The tunnel will “support China’s research and development of hypersonic aircraft and space transportation systems,” the institute said in a statement on June 2. By comparison, the Mach 10 (7,650 mph) tunnel at NASA’s Langley Research Center in the United States, a key hypersonic test facility, has a test chamber diameter of nearly 2 feet. The larger chamber allows researchers to put large aircraft models and even entire weapons into the wind tunnel to collect more accurate flight data. Most intercontinental ballistic missiles are less than 13 feet in diameter.
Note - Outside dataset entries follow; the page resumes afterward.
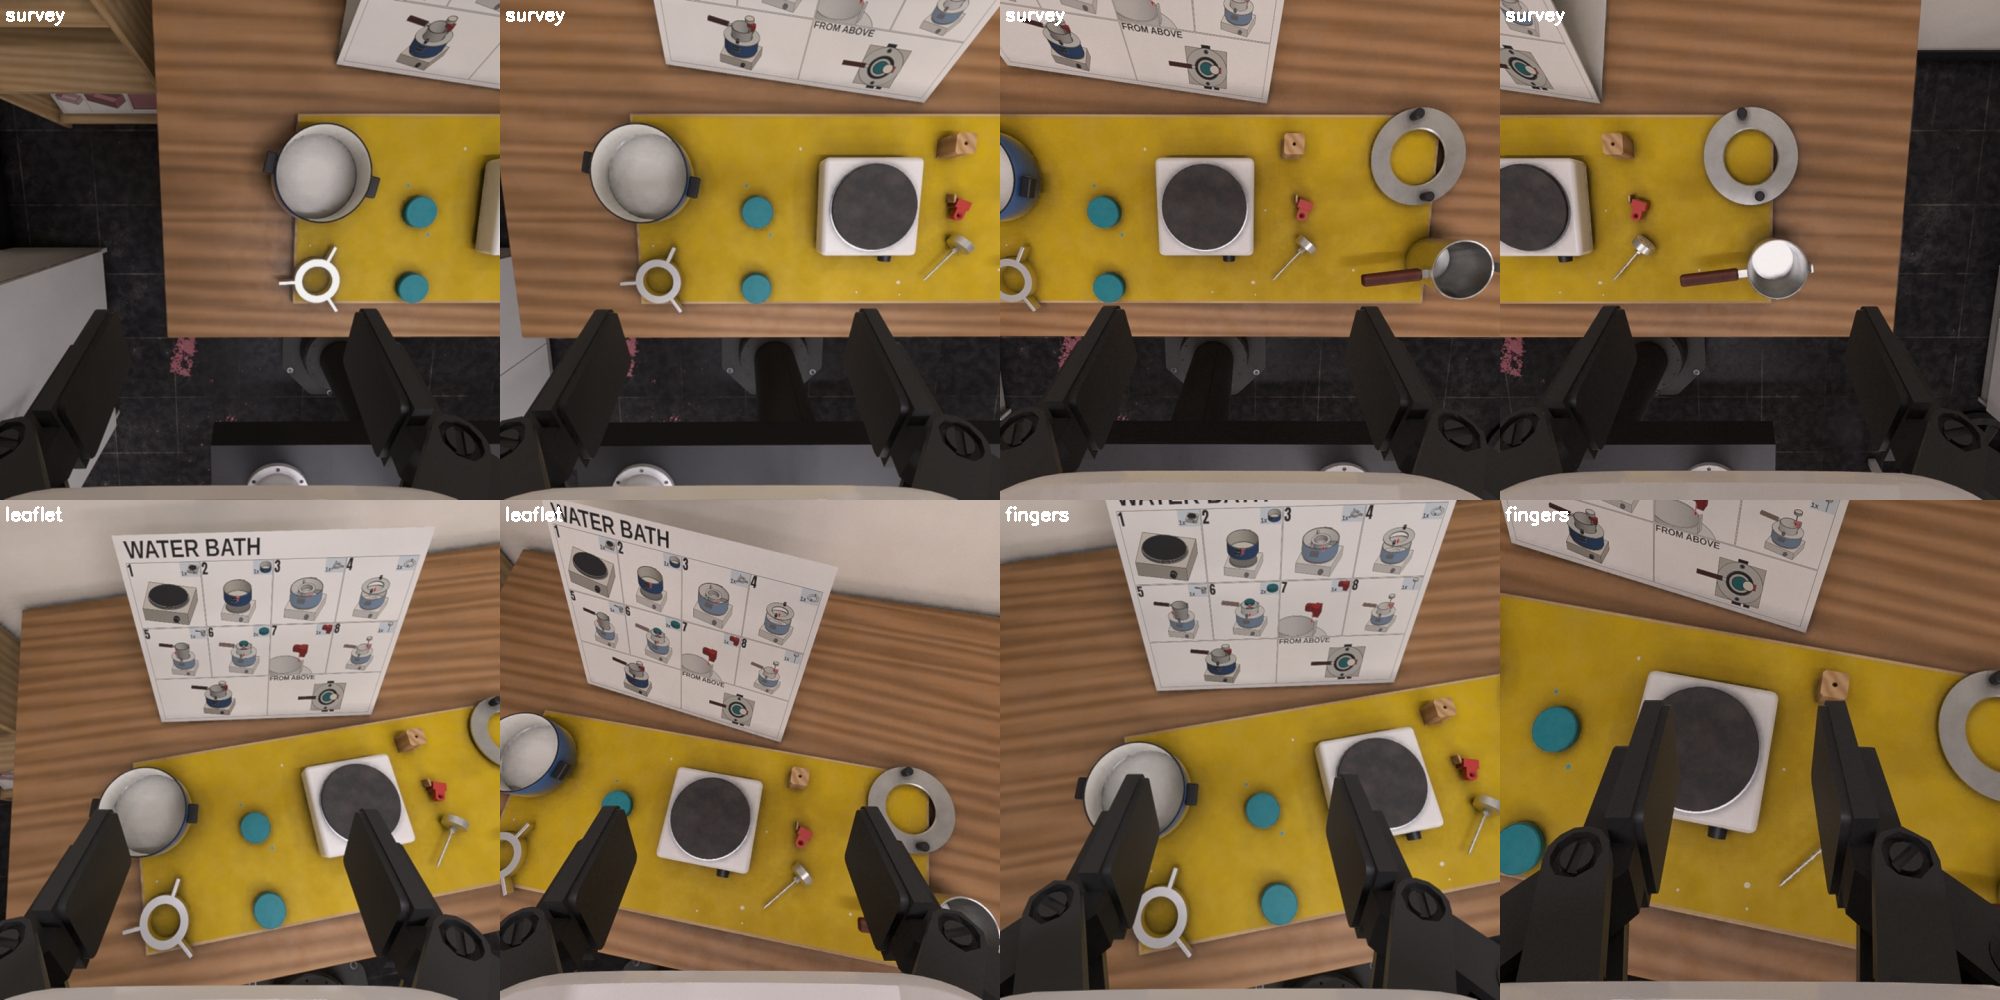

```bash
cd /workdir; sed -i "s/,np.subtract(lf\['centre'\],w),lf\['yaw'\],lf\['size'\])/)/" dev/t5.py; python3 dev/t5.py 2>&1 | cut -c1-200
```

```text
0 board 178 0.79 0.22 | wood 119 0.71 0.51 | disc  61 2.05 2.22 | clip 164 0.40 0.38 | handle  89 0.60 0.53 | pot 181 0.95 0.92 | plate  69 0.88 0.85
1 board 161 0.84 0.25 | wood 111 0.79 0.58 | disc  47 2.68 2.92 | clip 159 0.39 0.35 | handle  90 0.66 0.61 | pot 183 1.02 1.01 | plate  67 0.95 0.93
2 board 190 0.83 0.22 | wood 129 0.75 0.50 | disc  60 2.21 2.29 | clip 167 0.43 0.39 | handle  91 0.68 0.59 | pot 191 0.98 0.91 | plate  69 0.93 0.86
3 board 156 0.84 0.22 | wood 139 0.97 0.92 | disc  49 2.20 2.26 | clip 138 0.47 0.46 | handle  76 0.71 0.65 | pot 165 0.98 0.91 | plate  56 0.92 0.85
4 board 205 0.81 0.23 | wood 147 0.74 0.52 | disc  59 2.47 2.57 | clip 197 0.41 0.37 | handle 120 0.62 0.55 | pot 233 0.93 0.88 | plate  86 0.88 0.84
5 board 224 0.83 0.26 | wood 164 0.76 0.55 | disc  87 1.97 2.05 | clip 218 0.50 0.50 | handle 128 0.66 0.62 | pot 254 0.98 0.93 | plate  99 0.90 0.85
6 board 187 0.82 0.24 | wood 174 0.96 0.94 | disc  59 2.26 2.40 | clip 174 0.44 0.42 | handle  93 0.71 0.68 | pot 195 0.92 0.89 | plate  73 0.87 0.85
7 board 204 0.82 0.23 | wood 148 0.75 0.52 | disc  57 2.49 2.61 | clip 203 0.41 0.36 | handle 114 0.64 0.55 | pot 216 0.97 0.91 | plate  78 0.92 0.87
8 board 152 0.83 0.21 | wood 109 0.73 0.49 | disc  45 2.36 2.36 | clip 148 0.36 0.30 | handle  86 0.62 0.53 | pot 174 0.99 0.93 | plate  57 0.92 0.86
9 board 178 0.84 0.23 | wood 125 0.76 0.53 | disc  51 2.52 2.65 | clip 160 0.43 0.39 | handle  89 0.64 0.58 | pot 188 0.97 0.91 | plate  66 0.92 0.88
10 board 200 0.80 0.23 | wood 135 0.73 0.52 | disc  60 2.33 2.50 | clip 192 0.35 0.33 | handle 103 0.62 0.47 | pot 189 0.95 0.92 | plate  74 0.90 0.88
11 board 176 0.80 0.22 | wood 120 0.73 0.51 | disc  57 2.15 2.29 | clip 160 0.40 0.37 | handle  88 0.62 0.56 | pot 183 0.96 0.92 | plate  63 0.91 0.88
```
The JF-22 is tied to a goal set by the Chinese government and is trying to achieve by 2035: deploying a fleet of hypersonic aircraft that can carry thousands of passengers into space each year, or anywhere on the planet within an hour. But such an aircraft must withstand the extreme temperatures and pressures of hypersonic flight, maintain a stable flight path, and provide a safe and comfortable environment for passengers.

At speeds of five times the speed of sound, the air molecules around the aircraft begin to compress and heat up, leading to molecular dissociation. The gas molecules break down into their constituent atoms, which can react with each other to form new chemicals. Understanding the complex physics of air flow and molecular dissociation is key to the development of supersonic aircraft.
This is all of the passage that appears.